ATRIAL FIBRILLATION (AF)
Atrial fibrillation is a disorder in which the normally regular and coordinated contraction pattern of the heart's two small upper chambers (the atria) becomes irregular and uncoordinated. The irregular contraction pattern associated with atrial fibrillation causes blood to pool in the atria, predisposing the formation of clots. These clots may travel from the heart and become lodged in the arteries leading to the brain and other organs, thereby blocking necessary blood flow and potentially resulting in stroke. In addition, in patients with heart failure and reduced left ventricular ejection fraction (HFREF), new onset atrial fibrillation may also contribute to worsening heart failure and increased risk of death. AF is considered an epidemic cardiovascular disease with an estimated prevalence of at least 2.7 million Americans in 2010.
AF CLINICAL TRIAL
GENETIC-AF is planned as a Phase 2B/3, multi-center, randomized, double-blind clinical trial comparing Gencaro to metoprolol CR/XL for prevention of AF in patients with heart failure and reduced left ventricular ejection fraction (HFREF). ARCA plans to enroll only patients with the genetic variant of the beta-1 cardiac receptor which the Company believes responds most favorably to Gencaro. GENETIC-AF has an adaptive design, under which the Company plans to initiate it as a Phase 2B study in approximately 200 patients and then, depending on the results of an interim analysis by the trial Data Safety Monitoring Board (DSMB), expand the trial to a Phase 3 study by enrolling an estimated additional 420 patients. The Company now anticipates that patient enrollment in GENETIC-AF will begin in the first quarter of 2014.

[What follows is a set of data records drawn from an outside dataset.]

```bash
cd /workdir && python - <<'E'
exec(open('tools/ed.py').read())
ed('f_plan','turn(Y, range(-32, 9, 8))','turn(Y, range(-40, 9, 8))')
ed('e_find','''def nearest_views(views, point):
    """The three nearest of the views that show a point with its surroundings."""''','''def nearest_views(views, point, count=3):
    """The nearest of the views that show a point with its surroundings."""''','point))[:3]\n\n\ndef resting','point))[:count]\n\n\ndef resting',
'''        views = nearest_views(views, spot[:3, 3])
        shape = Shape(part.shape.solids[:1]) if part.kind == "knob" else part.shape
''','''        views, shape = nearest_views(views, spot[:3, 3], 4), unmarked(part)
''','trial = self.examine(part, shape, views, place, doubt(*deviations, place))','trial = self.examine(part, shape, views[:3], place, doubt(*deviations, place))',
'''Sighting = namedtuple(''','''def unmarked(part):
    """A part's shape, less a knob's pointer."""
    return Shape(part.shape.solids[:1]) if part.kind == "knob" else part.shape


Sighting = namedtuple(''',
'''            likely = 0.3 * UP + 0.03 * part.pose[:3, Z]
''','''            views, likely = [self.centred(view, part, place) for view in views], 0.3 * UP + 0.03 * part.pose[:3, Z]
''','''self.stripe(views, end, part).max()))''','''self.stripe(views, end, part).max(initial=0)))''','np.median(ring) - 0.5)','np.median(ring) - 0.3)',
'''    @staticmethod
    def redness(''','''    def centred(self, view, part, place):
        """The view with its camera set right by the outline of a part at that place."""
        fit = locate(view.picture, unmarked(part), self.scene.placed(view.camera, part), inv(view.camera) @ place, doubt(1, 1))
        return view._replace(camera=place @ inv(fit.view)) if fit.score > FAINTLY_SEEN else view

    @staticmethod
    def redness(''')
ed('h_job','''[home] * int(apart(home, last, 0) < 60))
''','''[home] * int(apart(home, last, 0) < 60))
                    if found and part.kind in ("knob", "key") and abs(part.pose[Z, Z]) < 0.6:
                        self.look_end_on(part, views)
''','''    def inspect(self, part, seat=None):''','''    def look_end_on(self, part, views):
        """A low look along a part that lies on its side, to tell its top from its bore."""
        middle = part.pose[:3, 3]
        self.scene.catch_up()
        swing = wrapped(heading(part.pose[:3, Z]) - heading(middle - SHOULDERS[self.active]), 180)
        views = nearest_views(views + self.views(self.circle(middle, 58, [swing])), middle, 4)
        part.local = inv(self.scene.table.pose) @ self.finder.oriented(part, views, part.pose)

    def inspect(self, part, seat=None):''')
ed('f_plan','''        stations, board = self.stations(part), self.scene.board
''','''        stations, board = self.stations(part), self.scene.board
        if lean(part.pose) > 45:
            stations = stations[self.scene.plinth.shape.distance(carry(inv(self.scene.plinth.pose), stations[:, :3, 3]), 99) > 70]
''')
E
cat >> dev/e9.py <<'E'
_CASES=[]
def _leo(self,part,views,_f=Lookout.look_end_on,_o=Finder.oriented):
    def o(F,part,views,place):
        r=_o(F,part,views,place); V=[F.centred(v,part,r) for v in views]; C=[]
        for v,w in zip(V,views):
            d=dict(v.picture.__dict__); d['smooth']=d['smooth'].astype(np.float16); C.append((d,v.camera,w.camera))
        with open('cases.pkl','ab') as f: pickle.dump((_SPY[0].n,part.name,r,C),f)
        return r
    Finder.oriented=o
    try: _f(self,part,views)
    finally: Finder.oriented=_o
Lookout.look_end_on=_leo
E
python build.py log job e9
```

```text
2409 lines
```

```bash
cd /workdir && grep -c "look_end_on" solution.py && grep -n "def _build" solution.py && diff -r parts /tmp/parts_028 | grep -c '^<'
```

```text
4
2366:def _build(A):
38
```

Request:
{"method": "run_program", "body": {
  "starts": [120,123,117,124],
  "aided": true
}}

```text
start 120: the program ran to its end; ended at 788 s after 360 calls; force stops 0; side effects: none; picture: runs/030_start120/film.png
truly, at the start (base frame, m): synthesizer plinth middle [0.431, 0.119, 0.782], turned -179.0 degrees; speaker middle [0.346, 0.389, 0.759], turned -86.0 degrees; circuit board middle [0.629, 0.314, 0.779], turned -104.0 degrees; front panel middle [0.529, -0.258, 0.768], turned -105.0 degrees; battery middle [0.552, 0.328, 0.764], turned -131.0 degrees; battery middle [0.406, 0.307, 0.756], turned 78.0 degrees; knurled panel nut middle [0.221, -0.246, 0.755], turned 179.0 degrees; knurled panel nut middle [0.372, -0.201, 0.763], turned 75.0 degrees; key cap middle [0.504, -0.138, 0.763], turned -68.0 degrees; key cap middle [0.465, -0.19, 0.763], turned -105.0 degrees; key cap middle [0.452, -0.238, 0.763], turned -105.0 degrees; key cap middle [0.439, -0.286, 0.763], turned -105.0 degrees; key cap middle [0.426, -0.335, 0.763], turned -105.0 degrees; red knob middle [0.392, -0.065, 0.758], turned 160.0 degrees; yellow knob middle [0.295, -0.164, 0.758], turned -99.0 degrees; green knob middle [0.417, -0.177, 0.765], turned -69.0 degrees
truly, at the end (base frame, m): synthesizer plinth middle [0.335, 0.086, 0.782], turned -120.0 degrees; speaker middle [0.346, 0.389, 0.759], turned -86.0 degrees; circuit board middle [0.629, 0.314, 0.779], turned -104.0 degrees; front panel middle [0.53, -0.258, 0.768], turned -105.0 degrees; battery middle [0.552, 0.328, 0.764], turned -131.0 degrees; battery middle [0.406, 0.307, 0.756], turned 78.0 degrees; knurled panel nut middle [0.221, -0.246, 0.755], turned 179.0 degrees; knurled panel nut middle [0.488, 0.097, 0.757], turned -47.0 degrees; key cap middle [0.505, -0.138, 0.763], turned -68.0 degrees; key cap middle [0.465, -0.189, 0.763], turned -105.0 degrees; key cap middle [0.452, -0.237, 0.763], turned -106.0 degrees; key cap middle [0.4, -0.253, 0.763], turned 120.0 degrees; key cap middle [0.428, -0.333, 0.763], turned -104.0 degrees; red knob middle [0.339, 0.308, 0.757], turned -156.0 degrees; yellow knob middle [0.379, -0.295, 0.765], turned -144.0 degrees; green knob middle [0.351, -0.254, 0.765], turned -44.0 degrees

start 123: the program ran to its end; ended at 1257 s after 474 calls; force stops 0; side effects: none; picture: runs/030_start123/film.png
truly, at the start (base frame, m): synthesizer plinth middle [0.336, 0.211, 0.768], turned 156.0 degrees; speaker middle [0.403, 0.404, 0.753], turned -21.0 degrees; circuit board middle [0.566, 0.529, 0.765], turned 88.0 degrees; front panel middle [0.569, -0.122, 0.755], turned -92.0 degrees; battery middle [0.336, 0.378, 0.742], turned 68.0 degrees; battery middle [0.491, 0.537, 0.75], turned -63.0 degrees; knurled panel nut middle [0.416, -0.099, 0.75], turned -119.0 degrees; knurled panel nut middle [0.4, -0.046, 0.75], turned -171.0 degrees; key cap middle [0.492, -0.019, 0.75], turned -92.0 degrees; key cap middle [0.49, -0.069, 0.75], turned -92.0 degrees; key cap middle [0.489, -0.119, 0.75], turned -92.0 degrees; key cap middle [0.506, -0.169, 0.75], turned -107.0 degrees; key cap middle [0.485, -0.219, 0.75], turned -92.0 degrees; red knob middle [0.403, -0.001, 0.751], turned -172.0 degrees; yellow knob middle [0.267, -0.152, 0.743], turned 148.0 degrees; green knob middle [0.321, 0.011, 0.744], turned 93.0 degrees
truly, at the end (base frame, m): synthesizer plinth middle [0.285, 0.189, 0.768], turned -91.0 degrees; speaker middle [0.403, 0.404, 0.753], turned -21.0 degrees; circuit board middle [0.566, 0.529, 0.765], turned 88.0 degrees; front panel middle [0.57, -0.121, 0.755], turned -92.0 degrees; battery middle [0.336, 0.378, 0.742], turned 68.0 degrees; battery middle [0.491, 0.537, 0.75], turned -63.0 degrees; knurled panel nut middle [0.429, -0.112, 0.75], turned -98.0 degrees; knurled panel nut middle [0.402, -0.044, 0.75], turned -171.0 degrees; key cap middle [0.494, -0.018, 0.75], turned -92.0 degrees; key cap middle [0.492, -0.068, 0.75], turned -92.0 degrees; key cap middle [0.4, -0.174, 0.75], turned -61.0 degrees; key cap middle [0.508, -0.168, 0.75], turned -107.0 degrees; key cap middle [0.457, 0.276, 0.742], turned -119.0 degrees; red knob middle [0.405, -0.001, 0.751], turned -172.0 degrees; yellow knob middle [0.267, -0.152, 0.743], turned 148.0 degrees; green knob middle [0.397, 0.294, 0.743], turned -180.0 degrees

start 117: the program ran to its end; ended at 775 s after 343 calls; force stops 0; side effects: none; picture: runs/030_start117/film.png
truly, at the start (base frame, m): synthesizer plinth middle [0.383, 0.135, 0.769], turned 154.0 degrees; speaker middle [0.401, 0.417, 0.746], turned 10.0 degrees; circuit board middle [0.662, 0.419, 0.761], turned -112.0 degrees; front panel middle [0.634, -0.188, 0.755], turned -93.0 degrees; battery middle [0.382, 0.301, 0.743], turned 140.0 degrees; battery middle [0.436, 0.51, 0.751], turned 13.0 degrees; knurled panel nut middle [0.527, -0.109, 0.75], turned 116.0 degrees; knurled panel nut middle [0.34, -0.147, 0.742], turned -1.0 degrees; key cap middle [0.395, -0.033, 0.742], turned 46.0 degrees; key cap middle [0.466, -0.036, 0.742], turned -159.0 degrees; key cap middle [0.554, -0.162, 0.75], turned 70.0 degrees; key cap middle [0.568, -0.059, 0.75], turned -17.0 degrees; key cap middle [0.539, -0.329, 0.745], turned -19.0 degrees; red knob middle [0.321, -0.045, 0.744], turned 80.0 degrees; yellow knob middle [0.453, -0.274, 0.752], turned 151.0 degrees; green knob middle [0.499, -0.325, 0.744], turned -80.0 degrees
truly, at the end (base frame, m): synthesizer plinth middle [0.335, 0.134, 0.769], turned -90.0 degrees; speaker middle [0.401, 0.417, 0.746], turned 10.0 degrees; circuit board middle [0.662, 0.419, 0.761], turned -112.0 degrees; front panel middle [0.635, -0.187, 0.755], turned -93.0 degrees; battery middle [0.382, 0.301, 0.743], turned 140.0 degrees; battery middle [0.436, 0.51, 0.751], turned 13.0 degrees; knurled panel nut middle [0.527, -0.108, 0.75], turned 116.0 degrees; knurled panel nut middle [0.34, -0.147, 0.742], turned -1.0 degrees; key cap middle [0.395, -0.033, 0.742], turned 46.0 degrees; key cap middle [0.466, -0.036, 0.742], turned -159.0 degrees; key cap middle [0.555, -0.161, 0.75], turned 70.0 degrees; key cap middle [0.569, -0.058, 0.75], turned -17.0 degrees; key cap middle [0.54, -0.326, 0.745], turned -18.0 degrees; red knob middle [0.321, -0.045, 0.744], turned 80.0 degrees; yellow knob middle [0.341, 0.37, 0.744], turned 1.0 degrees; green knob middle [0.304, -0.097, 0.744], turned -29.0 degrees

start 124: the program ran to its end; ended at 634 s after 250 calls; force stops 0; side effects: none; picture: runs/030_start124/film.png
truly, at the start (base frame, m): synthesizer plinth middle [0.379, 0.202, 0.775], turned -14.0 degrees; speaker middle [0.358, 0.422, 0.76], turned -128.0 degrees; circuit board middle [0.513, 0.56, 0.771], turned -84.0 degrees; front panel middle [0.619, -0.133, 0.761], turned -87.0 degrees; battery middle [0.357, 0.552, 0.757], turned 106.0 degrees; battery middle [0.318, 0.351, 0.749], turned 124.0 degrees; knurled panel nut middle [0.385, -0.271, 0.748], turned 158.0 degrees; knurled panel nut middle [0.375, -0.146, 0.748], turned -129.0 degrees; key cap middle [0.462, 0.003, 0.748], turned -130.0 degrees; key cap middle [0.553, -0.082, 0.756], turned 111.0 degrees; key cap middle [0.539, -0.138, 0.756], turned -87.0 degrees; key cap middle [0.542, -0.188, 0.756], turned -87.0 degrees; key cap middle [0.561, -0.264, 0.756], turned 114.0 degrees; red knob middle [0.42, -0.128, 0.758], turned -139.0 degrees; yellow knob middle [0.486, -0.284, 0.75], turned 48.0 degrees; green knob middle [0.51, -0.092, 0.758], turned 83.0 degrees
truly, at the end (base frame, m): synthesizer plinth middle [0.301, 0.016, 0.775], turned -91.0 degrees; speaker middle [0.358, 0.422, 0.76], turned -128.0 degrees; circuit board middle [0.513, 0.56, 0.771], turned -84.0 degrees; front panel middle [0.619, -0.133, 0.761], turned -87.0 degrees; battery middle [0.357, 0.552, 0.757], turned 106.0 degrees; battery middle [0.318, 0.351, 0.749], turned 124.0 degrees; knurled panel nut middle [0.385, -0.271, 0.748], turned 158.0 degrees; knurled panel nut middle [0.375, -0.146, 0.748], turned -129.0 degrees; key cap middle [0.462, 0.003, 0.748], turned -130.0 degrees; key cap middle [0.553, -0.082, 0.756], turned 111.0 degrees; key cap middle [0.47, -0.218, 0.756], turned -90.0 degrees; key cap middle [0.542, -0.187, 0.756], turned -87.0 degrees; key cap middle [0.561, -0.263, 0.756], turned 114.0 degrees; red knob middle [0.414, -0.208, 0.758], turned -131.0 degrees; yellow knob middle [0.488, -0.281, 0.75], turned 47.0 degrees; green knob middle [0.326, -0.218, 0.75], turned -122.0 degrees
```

Under the collaboration with Medtronic, ARCA plans to conduct a substudy that will include continuous monitoring of the cardiac rhythms of all 200 patients enrolled during the Phase 2B portion of GENETIC-AF. Each patient will have heart rhythm monitoring via a Medtronic device, either a previously implanted cardiac resynchronization or defibrillation device, or a previously or newly inserted Reveal® loop recorder. The collaboration substudy will measure AF burden, defined as a patient’s actual time in AF regardless of symptoms. For the DSMB interim analysis, AF burden and the primary endpoint of the study, time to recurrence of symptomatic AF after electrical cardioversion, or death, will be reviewed by the DSMB to determine if there is sufficient potential for a statistically significant efficacy signal to be determined for all patients enrolled in the Phase 2B/3 study.